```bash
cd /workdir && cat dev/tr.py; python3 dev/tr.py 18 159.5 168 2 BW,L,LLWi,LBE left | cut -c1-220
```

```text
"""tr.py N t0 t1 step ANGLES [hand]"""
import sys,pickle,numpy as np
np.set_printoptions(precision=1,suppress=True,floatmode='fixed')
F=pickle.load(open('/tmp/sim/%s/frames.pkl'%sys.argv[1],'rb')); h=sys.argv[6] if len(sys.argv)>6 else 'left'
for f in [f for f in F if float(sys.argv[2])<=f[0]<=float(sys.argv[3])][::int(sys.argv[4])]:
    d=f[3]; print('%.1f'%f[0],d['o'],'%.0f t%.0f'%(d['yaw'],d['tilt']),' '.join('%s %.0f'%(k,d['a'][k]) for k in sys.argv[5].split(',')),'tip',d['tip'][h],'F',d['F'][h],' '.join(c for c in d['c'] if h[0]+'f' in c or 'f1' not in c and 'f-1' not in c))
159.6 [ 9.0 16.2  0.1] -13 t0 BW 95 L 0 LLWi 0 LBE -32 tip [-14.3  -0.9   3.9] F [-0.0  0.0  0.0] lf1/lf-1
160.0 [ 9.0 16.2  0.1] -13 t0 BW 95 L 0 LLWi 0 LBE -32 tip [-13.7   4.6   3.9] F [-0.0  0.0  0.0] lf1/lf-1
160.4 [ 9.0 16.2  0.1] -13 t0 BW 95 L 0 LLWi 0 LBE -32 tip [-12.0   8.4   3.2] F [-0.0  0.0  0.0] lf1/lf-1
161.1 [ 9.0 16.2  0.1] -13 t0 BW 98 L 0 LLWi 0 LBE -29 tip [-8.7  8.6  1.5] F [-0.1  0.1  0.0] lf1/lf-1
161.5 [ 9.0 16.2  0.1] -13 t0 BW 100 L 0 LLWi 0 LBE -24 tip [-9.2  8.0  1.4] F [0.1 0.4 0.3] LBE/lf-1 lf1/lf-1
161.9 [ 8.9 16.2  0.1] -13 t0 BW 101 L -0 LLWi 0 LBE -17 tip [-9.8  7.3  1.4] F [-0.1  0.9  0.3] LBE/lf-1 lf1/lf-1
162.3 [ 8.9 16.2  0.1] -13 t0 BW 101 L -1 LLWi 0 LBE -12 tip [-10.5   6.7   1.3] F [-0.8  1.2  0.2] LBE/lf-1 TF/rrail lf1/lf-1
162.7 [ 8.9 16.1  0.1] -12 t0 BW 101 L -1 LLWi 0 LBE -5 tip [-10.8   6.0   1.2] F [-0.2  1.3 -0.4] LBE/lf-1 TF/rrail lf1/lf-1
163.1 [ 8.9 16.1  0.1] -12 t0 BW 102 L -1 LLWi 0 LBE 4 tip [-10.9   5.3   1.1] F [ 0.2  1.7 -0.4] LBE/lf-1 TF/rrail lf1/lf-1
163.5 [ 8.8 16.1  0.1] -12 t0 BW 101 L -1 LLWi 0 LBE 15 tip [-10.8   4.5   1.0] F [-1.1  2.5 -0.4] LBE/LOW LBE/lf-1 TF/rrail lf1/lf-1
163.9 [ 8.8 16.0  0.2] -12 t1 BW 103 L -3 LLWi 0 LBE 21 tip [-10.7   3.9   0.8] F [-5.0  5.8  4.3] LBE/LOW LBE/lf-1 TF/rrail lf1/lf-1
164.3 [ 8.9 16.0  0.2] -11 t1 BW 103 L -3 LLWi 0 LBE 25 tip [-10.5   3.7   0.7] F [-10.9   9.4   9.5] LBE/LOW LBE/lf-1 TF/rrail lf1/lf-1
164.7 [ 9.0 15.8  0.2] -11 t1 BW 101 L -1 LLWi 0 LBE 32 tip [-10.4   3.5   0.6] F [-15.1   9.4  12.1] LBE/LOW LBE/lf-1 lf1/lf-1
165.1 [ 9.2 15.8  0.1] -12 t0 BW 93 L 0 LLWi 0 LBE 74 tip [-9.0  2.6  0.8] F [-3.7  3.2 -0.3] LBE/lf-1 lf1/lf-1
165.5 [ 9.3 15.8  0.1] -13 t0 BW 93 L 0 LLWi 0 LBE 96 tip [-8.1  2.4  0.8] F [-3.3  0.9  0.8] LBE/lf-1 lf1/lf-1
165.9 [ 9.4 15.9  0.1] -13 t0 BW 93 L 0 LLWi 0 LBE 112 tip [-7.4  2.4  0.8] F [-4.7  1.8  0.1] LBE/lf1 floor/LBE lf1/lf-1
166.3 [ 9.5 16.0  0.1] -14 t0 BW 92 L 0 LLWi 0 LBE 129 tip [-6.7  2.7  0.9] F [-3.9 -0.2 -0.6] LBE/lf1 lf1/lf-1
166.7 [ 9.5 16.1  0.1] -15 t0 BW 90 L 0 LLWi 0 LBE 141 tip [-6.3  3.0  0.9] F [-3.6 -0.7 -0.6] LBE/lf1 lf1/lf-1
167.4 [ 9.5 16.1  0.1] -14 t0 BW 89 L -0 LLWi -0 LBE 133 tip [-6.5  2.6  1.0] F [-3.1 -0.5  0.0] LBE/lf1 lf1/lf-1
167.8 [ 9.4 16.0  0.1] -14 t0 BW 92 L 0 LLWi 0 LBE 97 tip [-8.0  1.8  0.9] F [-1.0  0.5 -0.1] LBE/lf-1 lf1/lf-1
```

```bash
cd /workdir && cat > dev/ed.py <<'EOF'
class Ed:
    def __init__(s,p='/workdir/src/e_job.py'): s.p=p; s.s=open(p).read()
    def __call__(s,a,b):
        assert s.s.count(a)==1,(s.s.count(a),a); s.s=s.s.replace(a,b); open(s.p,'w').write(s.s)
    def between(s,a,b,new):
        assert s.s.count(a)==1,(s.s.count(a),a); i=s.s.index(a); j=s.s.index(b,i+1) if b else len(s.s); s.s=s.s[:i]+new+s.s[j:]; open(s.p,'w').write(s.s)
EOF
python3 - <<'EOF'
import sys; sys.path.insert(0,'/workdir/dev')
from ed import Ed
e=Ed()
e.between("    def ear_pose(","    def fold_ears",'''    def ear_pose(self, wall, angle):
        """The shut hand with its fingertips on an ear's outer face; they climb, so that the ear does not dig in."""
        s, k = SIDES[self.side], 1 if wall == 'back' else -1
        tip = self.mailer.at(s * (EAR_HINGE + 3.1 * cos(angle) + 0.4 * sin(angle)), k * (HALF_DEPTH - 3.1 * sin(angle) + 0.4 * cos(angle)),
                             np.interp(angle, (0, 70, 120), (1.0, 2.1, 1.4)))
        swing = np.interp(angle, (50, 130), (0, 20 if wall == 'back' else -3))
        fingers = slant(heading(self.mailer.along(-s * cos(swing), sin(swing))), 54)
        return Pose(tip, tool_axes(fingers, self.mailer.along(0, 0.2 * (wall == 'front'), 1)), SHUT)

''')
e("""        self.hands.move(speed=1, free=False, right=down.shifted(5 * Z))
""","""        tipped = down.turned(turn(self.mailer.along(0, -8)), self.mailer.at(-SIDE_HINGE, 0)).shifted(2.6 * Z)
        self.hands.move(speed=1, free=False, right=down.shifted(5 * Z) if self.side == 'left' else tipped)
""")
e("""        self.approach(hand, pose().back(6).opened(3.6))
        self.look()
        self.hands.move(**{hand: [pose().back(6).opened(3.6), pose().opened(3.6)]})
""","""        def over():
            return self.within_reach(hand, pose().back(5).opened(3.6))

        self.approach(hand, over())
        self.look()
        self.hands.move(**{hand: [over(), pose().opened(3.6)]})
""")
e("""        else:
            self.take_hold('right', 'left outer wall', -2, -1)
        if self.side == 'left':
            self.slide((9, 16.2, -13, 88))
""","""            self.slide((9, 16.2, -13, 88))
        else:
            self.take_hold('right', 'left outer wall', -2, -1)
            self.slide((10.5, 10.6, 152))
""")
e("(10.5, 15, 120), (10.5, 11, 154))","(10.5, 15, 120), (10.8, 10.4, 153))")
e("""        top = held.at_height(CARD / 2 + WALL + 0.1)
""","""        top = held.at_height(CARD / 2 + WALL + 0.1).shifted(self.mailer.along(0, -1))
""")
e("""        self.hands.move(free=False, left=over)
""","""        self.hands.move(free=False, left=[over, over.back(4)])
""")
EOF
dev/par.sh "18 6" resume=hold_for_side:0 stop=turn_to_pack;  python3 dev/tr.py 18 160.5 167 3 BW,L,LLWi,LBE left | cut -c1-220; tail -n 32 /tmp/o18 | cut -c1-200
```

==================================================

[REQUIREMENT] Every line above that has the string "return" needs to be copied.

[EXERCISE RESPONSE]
        return Pose(tip, tool_axes(fingers, self.mailer.along(0, 0.2 * (wall == 'front'), 1)), SHUT)
            return self.within_reach(hand, pose().back(5).opened(3.6))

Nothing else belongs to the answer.